Ele nasceu Paulo Afonso Miessa em 09 de janeiro de 1933, mas se tornou Paulo Goulart em homenagem ao tio radialista Airton Goulart. Natural de Ribeirão Preto, começou sua carreira no radio, quando seu pai fundou a emissora na cidade de Olímpia, interior paulista. Lá, ele foi DJ, operador de som e locutor. Ainda distante da carreira de ator, chegou a estudar Química Industrial no Liceu Eduardo Prado, pois queria “ter algum ofício, pois radio, ainda quer fosse uma grande coqueluche, não era considerada uma profissão.”

Mas não pôde fugir de seu dom para artes cênicas quando, no início dos anos 50, a Rádio Tupi, de São Paulo, abriu testes para locutores. Paulo não passou no teste, mas mesmo assim foi contratado por Oduvaldo Vianna como radioator. Vianna foi quem percebeu no jovem de voz e gestos marcantes o potencial para se tornar, então, ator profissional. Com 18 para 19 anos, integrou o elenco de vários programas e, como era o caminho natural da época, acabou chamando atenção dos diretores de TV. “A televisão estava começando em 1951. Éramos contratados da rádio, e a TV Tupi era sustentada pela rádio. Então, tínhamos de fazer TV também. O primeiro programa do qual participei na TV foi o do Mazzaropi, no papel de Boca Mole”, contou o ator.

Em 1952, estreou na TV Paulista, em que foi contratado para fazer parte do elenco da novela Helena. Foi também neste ano que entrou para o Teatro de Alumínio, sob a direção de Abelardo Figueiredo. Lá conheceu aquela que se tornaria sua mulher e mãe de seus três filhos: a atriz Nicette Bruno, com quem se casou em 1954. Foi também com ela que estreou nos palcos, no mesmo ano, no espetáculo Senhorita Minha Mãe.

Era o início de uma parceria para toda a vida, que rendeu projetos como o Teatro íntimo Nicette Bruno (TINB), fundado pelo casal, além de dezenas de peças memoriáveis e premiadas. Em 1953, foi dirigido pelo então estreante Antunes Filho em Week-end, de Noel Coward, realizado pelo TINB. Ainda na companhia, integra É Proibido Suicidar-se na Primavera, de Alejandro Casona, com direção de Ruy Affonson, também de 1953. Entre outras produções teatrais das quais participou nos anos seguintes, destaca-se Bife, Bebida e Sexo, adaptação de Ingênua Até Certo Pono, de Hugh Herbert, dirigida por Paulo Francis, em 1955.
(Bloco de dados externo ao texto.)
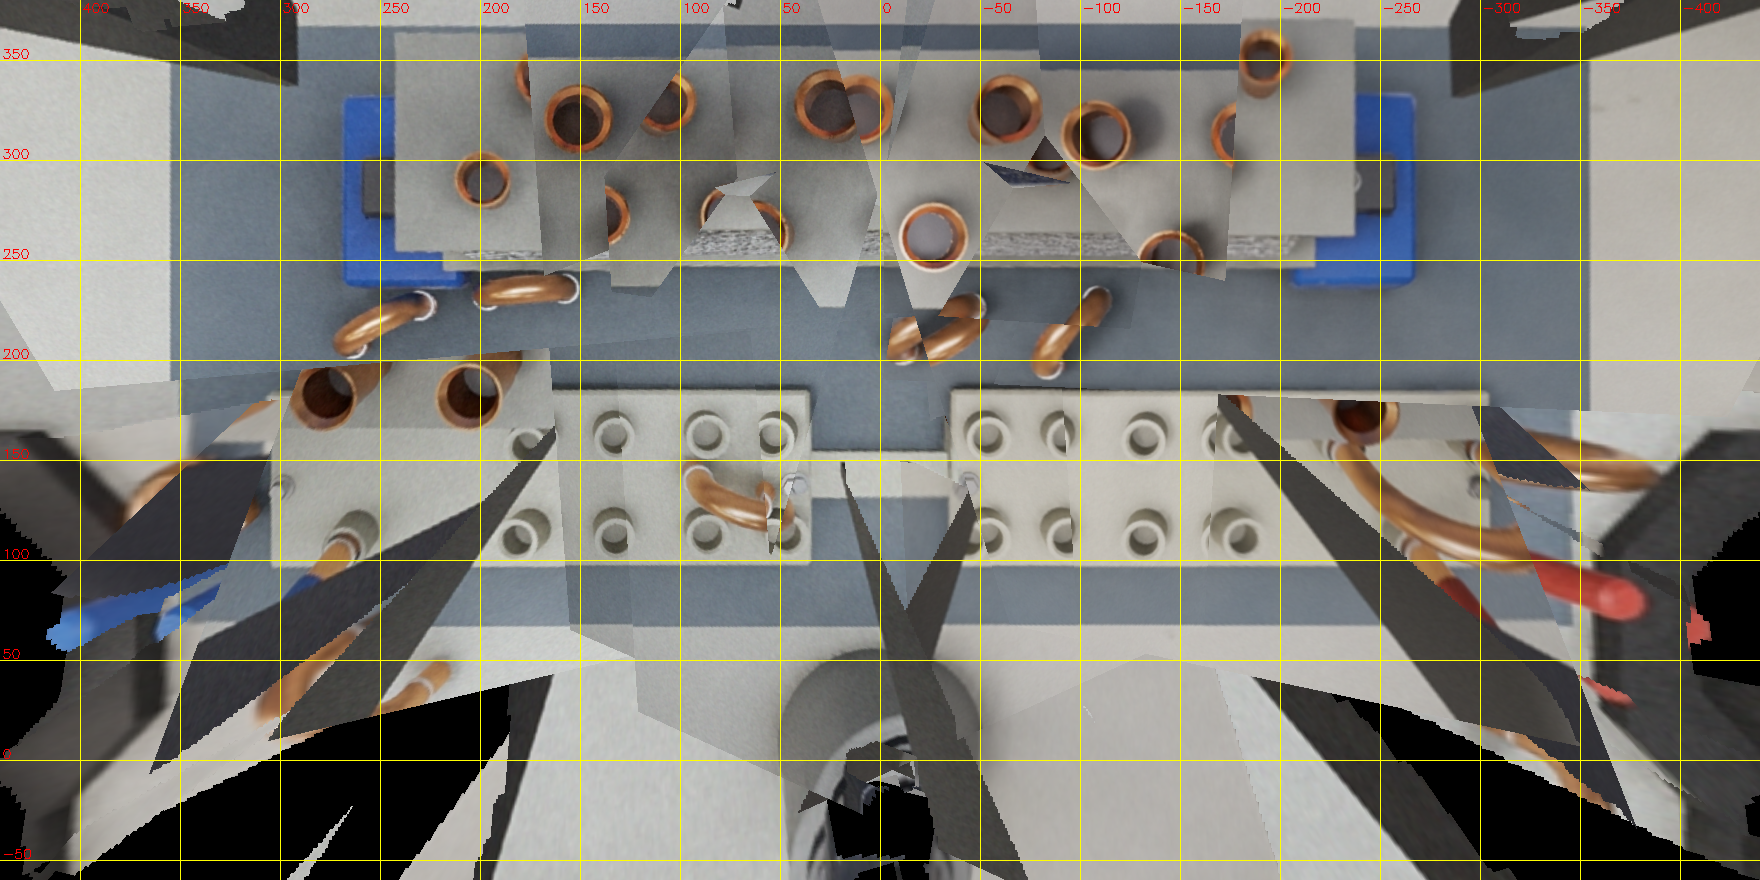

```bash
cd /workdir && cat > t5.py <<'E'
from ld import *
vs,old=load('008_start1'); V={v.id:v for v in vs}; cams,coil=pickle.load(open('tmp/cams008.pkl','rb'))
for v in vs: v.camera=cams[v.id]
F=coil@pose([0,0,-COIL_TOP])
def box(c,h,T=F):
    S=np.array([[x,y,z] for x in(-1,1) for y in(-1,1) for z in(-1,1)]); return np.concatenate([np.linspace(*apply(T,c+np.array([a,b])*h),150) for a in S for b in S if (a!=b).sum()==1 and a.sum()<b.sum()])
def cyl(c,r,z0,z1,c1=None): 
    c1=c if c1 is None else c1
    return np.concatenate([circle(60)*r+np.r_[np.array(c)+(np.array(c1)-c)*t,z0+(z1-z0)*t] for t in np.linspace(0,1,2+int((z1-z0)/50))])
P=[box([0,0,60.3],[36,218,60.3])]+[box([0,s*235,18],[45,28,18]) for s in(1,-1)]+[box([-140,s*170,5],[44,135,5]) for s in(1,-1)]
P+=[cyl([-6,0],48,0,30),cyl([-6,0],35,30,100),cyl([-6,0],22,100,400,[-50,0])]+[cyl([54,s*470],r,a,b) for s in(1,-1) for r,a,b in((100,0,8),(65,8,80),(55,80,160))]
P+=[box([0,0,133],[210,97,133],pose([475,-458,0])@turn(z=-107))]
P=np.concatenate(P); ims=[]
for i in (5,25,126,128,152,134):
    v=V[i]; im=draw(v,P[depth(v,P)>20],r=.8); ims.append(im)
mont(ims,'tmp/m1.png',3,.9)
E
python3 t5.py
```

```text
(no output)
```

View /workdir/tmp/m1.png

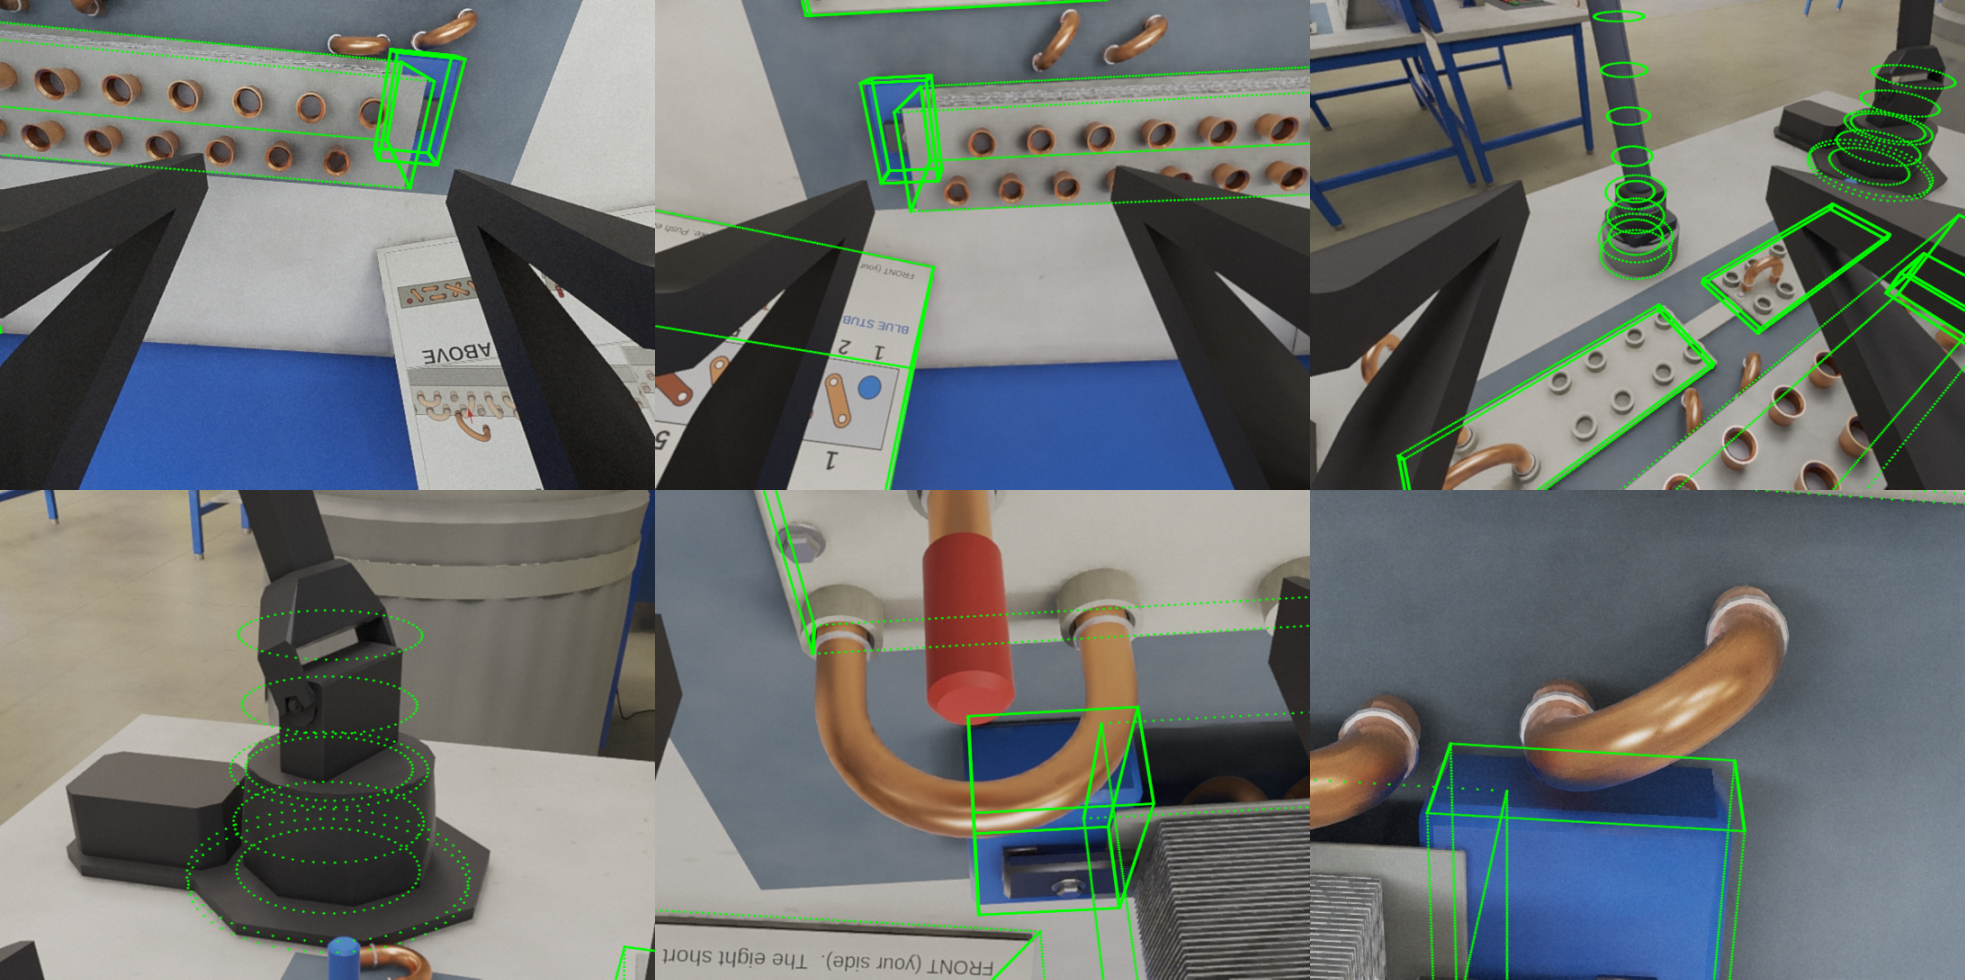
Em 1956, entra para o elenco da histórica Vestido de Noiva, em que contracenava com Henriette Morineau, com quem Paulo conviveu por vários anos e a quem diz de ver muito e sua formação. Para participar da peça de Nelson Rodrigues, Paulo e Nicette se mudaram para o Rio de Janeiro, onde ele também trabalhou no cinema, integrando o elenco do longa Rio Zona Norte, de Nelson Pereira dos Santos. Depois de breve passagem pela TV Continental (1959), foi dirigido por Ziembinski em Zefa Entre os Homens, de Henrique Pongetti, em 1962. No mesmo ano, Paulo se mudou com Nicette e a família para Curitiba. Lá, trabalhou na Escola de Teatro Guairá, na TV Paraná e Teatro de Comédia do Paraná, em que produziram diversas montagens, como Um Elefante no Caos, de Millôr Fernandes, em 1963, A Megera Domada, de Shakespeare, em 1964, O Santo Milagroso, de Lauro César Muniz, em 1965. Em 1966, sobre a direção de Antunes Filho, encenaram novamente A Megera Domada.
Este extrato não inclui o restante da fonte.